Roasted Red Pepper, Arugula, and Olive Orzo
Tomato and Cucumber Toss
Ingredients
- 4 oz orzo (about ½ cup)
- ½ cup chopped onion
- 1 clove garlic, minced
- ½ Tbsp olive oil
- ½ (7-oz) jar roasted red peppers, drained and chopped
- ¼ cup shredded Parmesan cheese
- ½ (5-oz) pkg baby arugula
- ⅓ cup pitted kalamata olives
Instructions
- Cook pasta according to package directions; drain, reserving 2 Tbsp pasta water.

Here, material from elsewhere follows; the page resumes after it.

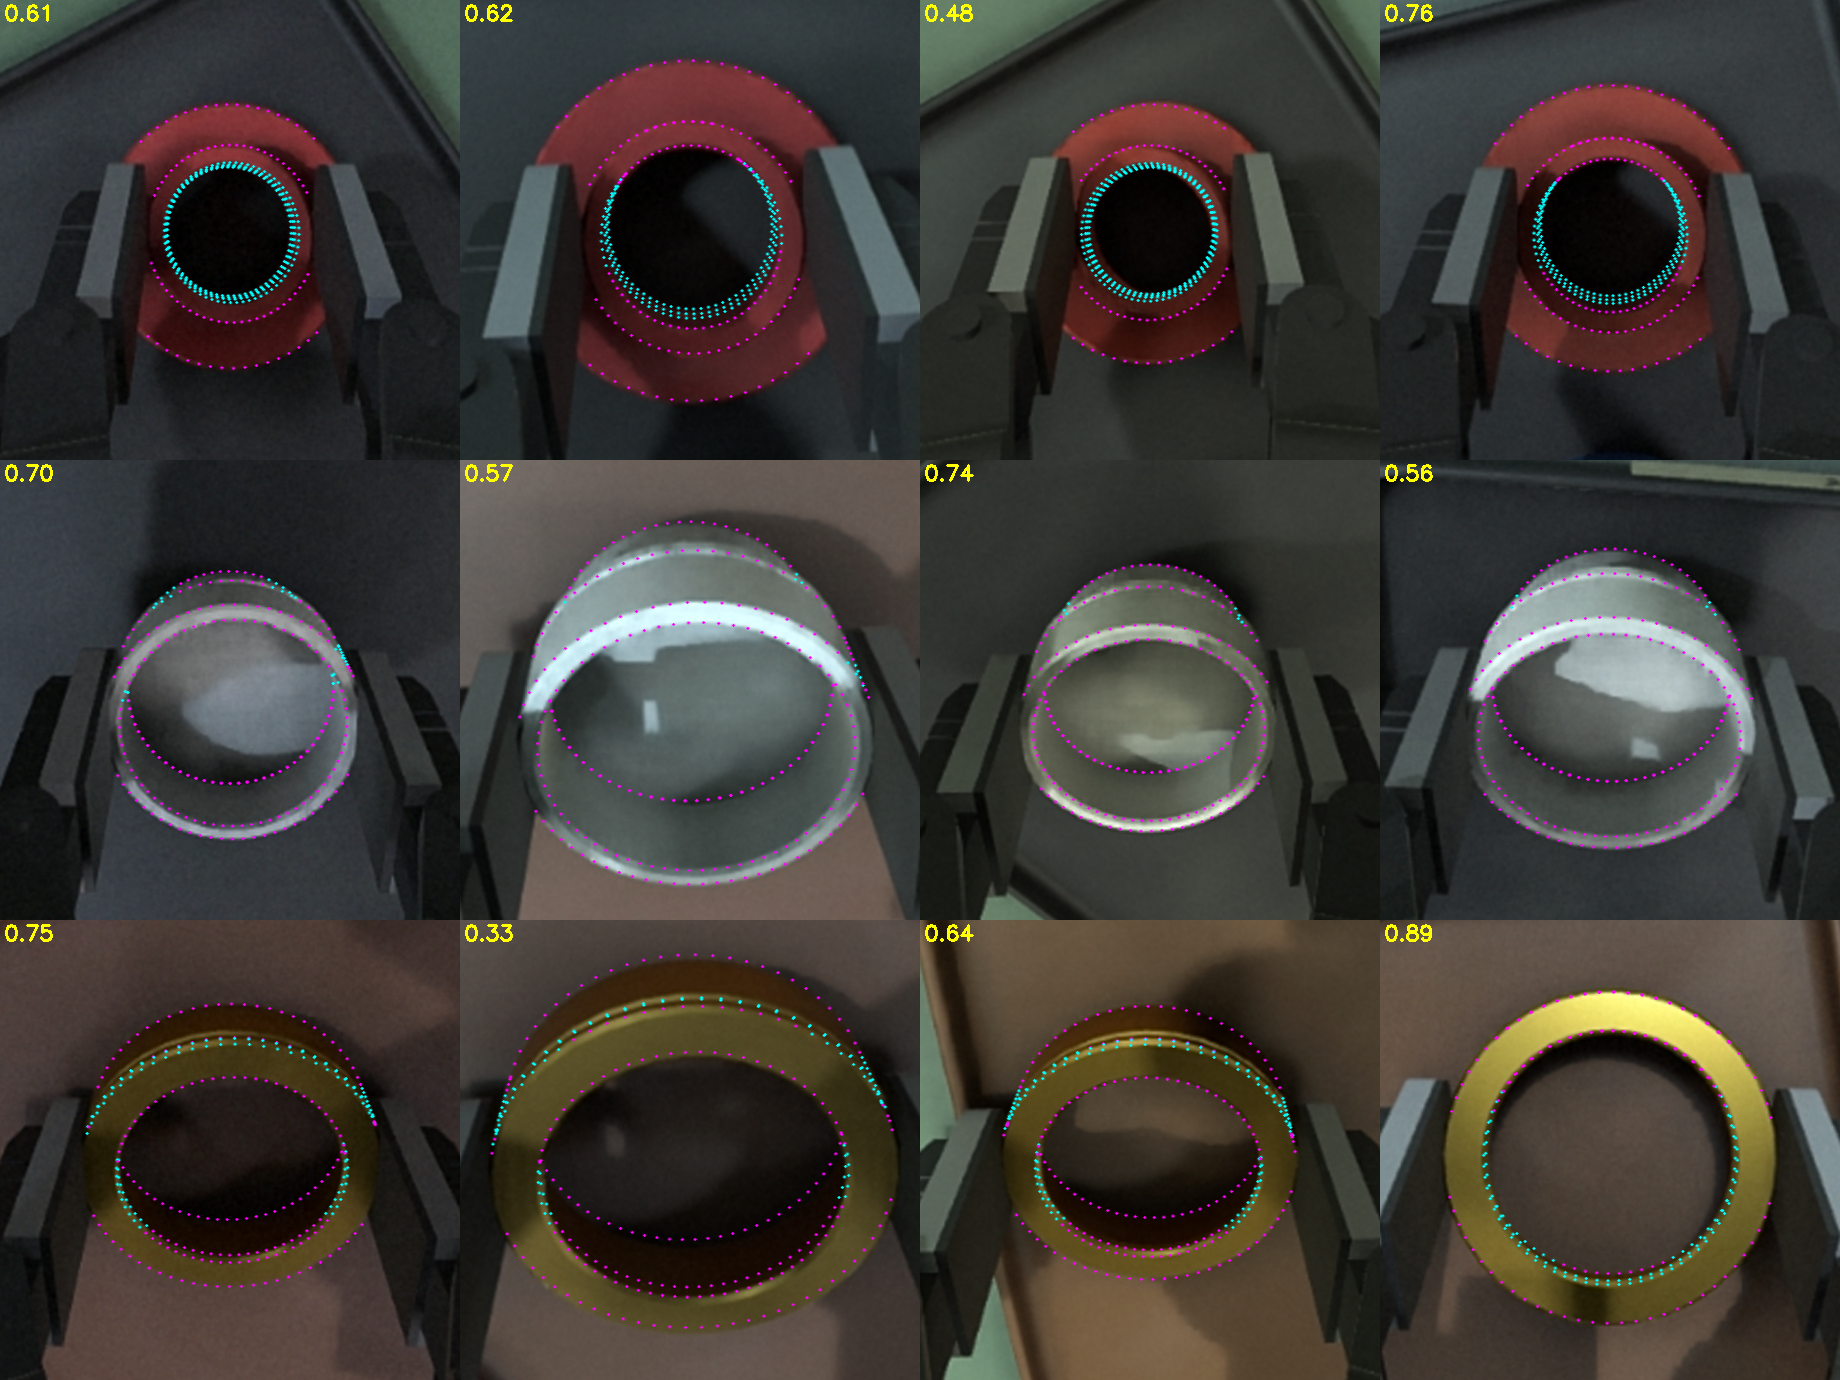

- Meanwhile, sauté onion and garlic in hot oil in a small Dutch oven over medium heat 3 minutes or until tender.
- Add bell peppers, orzo, and reserved pasta water (if needed for desired consistency). Add cheese, arugula, and olives; toss.
Side Dish Ingredients
- ½ seedless cucumber, halved lengthwise and thinly sliced (about 1 cup)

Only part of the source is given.